Литмир - Электронная Библиотека

– Ладно, – легко согласилась она. – А почему?

– А потому что некуда. У меня знаешь как двоюродный брат говорил? С Колымы не убежишь.

– Ты тоже думаешь, что везде Колыма?

– А что такого особенного на Колыме? Холод только, а так – везде люди.

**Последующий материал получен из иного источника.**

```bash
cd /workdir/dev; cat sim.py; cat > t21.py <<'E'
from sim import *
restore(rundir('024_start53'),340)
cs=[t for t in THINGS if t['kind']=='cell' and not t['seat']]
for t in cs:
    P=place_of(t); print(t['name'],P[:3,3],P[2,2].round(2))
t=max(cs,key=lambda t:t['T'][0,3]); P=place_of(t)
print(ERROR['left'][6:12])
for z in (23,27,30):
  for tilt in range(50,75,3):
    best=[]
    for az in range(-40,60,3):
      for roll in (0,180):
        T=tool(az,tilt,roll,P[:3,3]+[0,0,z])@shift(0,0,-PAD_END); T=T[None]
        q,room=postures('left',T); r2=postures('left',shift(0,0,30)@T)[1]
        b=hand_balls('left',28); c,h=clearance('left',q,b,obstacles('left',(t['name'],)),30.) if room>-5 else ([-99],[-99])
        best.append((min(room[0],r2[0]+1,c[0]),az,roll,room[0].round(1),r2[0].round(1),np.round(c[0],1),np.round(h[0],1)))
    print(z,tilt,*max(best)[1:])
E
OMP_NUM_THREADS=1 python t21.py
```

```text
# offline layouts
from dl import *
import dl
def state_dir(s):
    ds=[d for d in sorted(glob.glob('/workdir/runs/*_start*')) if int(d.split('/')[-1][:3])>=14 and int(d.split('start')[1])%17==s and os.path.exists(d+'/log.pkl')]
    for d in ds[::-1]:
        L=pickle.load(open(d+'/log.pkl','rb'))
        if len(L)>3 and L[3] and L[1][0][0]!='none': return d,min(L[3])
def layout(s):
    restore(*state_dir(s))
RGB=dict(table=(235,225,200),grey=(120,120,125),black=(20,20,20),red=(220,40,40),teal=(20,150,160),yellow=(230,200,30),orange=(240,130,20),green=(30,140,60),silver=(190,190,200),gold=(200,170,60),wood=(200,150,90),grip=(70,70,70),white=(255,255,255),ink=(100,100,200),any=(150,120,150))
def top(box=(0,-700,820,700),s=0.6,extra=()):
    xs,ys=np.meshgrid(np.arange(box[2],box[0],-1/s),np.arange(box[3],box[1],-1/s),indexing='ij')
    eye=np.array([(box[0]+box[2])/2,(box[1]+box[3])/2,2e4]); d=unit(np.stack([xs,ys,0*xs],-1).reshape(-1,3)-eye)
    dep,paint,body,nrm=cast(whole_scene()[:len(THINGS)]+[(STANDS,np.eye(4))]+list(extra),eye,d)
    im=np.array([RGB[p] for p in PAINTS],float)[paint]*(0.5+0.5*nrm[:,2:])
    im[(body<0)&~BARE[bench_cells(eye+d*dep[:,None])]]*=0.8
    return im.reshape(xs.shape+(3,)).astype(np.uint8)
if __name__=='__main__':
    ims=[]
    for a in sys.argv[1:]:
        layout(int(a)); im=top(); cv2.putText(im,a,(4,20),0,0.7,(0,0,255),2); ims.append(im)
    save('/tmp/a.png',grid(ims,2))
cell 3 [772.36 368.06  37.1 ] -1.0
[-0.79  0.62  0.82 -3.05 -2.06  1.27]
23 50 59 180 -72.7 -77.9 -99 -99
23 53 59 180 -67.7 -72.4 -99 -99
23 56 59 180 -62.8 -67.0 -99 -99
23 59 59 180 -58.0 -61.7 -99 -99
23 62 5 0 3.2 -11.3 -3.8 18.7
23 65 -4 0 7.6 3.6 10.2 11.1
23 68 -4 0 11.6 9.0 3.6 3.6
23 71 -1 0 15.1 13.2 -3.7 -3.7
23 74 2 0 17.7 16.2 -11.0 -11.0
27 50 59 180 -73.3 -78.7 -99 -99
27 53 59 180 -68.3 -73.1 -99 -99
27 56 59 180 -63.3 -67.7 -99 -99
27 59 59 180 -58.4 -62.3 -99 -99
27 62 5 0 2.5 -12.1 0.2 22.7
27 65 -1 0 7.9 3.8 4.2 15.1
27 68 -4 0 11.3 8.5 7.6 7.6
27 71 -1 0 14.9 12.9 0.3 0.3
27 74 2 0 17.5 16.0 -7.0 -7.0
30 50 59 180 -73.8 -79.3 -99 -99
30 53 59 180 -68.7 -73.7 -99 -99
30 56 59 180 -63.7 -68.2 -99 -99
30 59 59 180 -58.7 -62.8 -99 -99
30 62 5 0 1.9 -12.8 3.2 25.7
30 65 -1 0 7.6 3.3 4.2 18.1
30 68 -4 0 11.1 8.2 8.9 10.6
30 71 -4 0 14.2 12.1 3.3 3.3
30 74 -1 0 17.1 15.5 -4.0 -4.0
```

Катька осмотрелась, словно в поисках аргумента – они сидели в кухне, у запотевших осенних окон, возле которых валялись сухие осы; с бельевой веревки, натянутой под самым потолком, свисали пучки трав. Бежать отсюда в самом деле было некуда и незачем. Тут царил полный, нерушимый уютный покой. Невозможно было подумать, что бабушка когда-нибудь умрет. Она не менялась, морщин не прибавлялось, речь не портилась, зубы не выпадали, – она все так же легко управлялась с домом, находясь с ним в тайном союзе, и дом поддерживал ее, давал силы. Увези ее из дома – и он рухнет, и она зачахнет. Моросил дождичек, сад поник, дорожки в нем развезло. Народу на улице почти не было. Почти сразу за домом начинался лес – бурый, голый.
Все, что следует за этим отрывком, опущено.